Abstract
The Arab uprisings and the related wave of protests across the globe over the past few years have spurred a revisiting of explanations of protests. Moreover, attempts to reconcile structural conditions with contextual factors animate these debates. In investigating the role of structural factors in causing anti-government protests – namely burgeoning young population and the penetration of information communication technology (ICT) – we attempt to bridge these debates through a mixed method of analysis. At the global level we employ a cross-national, time series analysis between the years 1995 and 2011 to investigate the role and interaction of youth bulges and ICT in explaining the onset and diffusion of anti-government demonstrations. We find that rising numbers of young people who are increasingly connected through information communication technology increase the diffusion of protests. In other words, when the enhanced technological means of protest are fused with the grievance and opportunity-based structural conditions often witnessed in countries with large youth bulges, the proliferation of anti-government demonstrations is multiplicatively heightened. A nuance in our results, however, suggests that it is the proliferation of technology that is more important in explaining protest diffusion. In contrast, we do not find that either of our variables of interest affects the probability of the outbreak of protests.

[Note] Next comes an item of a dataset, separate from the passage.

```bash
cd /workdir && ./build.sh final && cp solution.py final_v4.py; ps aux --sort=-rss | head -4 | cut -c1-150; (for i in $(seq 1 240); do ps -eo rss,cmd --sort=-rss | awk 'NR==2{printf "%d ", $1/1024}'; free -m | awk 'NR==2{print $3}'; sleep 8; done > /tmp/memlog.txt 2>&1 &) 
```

In our global analysis, however, we are unable to do anything more than control for political sources of grievance. In order to demonstrate the significance and impact of these more contextual factors we turn our attention to specific cases from the Middle East from 1995 through 2011– most notably Algeria, Egypt, Iran, and Tunisia. We first analyze the degree of fit of the global model to the specific case. Next, we discuss this variance in terms of national and regional contextual factors and history through a qualitative linkage of socio-political context to the situation of youth populations and ICT in that country that has led to its particular outbreak and persistence of protests. In this manner we seek to highlight the means, motives and opportunities of anti-government demonstrations globally and in regards to the specifics of the Middle East.